Belated
A day late, but that's an industry in itself. Fifty years ago yesterday The Rolling Stones played their first gig at London's Marquee Club. In celebration I have today ordered their book celebrating 50 years together as the naughty boys/guys of rock, and I am writing this brief posting to add to the multitude already out there.
I've seen the band live twice: the Hyde Park concert and on their Voodoo Lounge tour, both written about somewhere on this blog. I was listening yesterday to some of their early R&B covers and it did strike me that there was a genuine affinity for the music and considerable passion and expertise in its playing. There's an understatement.

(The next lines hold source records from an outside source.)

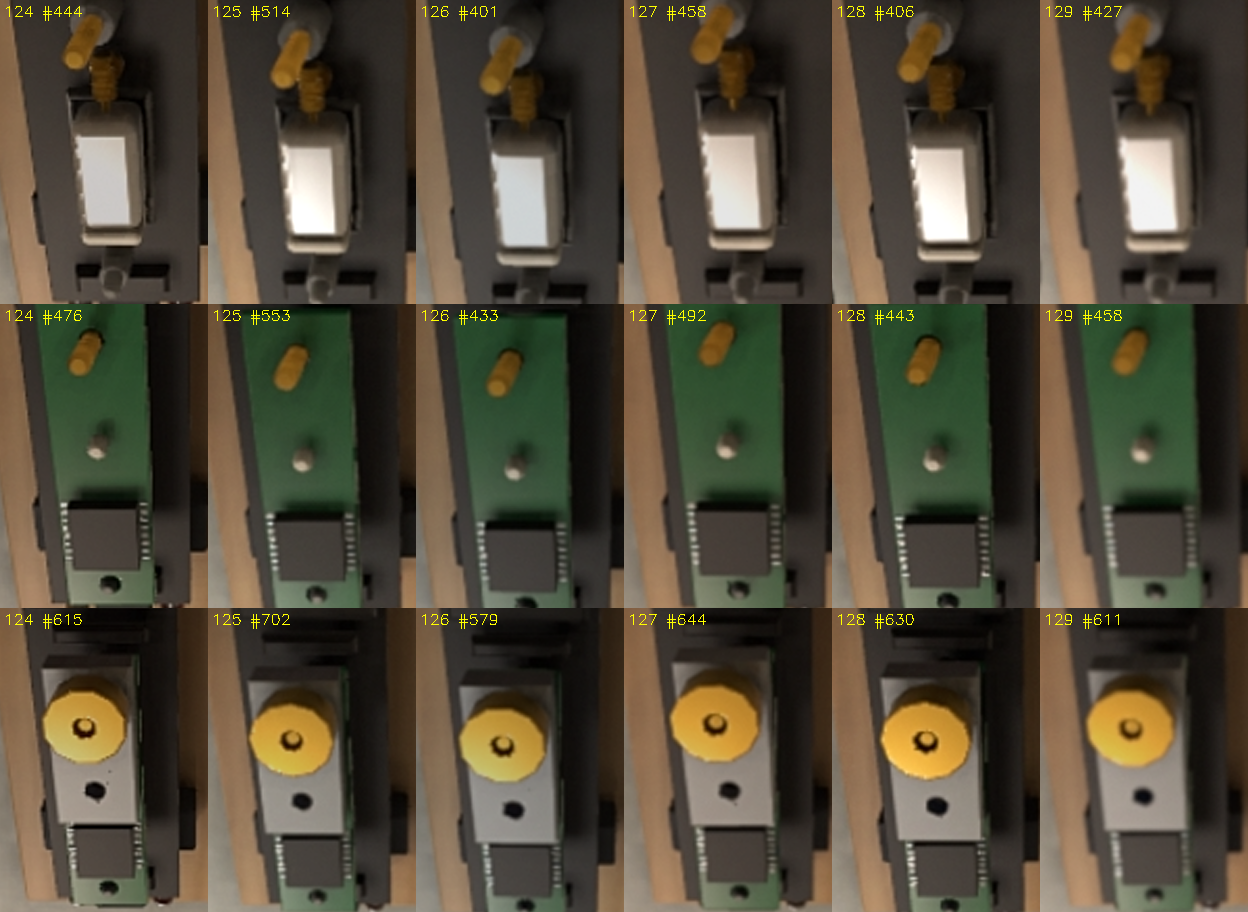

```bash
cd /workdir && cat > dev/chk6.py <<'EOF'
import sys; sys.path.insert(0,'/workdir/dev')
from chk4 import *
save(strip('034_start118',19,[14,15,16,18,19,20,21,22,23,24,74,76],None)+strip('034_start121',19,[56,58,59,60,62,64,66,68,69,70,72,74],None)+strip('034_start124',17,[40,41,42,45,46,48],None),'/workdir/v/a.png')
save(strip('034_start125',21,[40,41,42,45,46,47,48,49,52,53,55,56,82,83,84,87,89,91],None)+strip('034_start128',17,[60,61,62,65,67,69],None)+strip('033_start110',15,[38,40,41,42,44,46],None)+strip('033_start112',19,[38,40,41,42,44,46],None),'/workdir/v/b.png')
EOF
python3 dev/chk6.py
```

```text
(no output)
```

Favourite all-time tracks? Nothing esoteric or surprising:
Jumpin' Jack Flash and
Honkey Tonk Women are pure-rock-classic-without-thinking-in-the-bag-certainties. I love the ballads and slower numbers:
As Tears Go By, Lady Jane, Let's Spend The Night Together, Ruby Tuesday, She's A Rainbow, Wild Horses [with writing nod to Gram Parsons]
, Angie, Fool To Cry. The album
Voodoo Lounge has an obvious appeal, and it was a later return to form, especially on the ballads again.
Start Me Up holds a special place as I used to hold my young daughter and dance and sing with her as it played very, very loud. Especially early in the morning - what a way to start the day!
Miss You is superb.
One of my first guitar licks was
[You Can't Get No] Satisfaction - that's hyperbole of course, but when it's the first guitar line you learn, as simplistic as it is, that's a 'lick'! And what a fucking simple brilliant lick! I have always been able to hand-tap the equally simple but brilliant drum sequence to
Get Off Of My Cloud. Try it if you think you can: one hand/one beat, two hands/one beat, one hand/one beat, two hands/two beats, one hand/one beat, drum roll/six alternating beats. That doesn't account for the nuances of stress per beat, and timing, but you either have it or you don't.....
The song that perhaps always registers the most is
You Can't Always Get What You Want. That's sublime songwriting.